Jazz thought for a second. “Maybe I could tell her I wrote this based on what she told me. I typed it up because she blanked out in the locker room, and I was worried.”
“I don’t know.” Hunter seemed unconvinced.
Hunter’s phone dinged. He pulled it out of his pocket and noticed the message on the screen. “Dad.” Hunter typed in his code and opened the message. He and Jazz read it together.
I am driving home from Fairbanks, so I’ll be later than usual. I took all your stories with me because I wanted to read them and to make sure they stayed safe.
You need to be very careful with who knows about them. I found at least three stories that appear to be real memories from people who shared something of their past with me. Maybe all the stories are real. I have no idea what’s happening to you or why, but you can imagine what might happen to you if your ability becomes known.

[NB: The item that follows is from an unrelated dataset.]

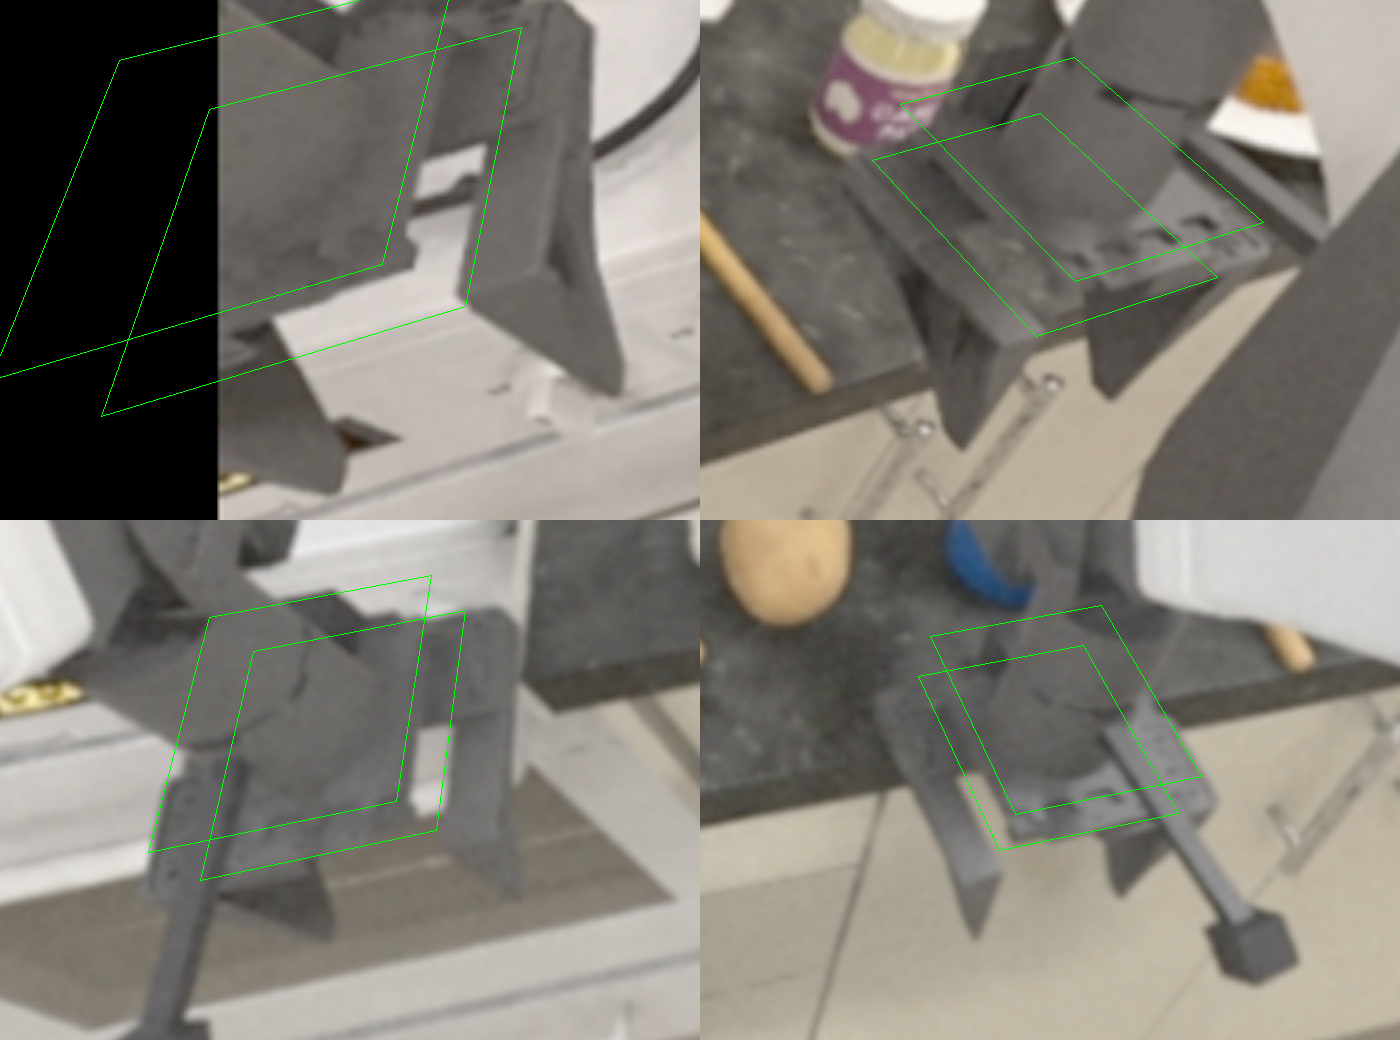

I bought you a new computer. I don’t think it’s wise to have these stories on your school computer. If you have a flash drive, you should transfer the files ASAP and delete the originals. We’ll talk about all this tonight.
Maybe you should go home early today.
“Whoa,” said Hunter. He locked eyes with Jazz. “Life just got more complicated. You sure you want to be part of this?”
“I want to help you.” She gave him a wry smile. “Besides, I have some memories I’d like to get rid of.”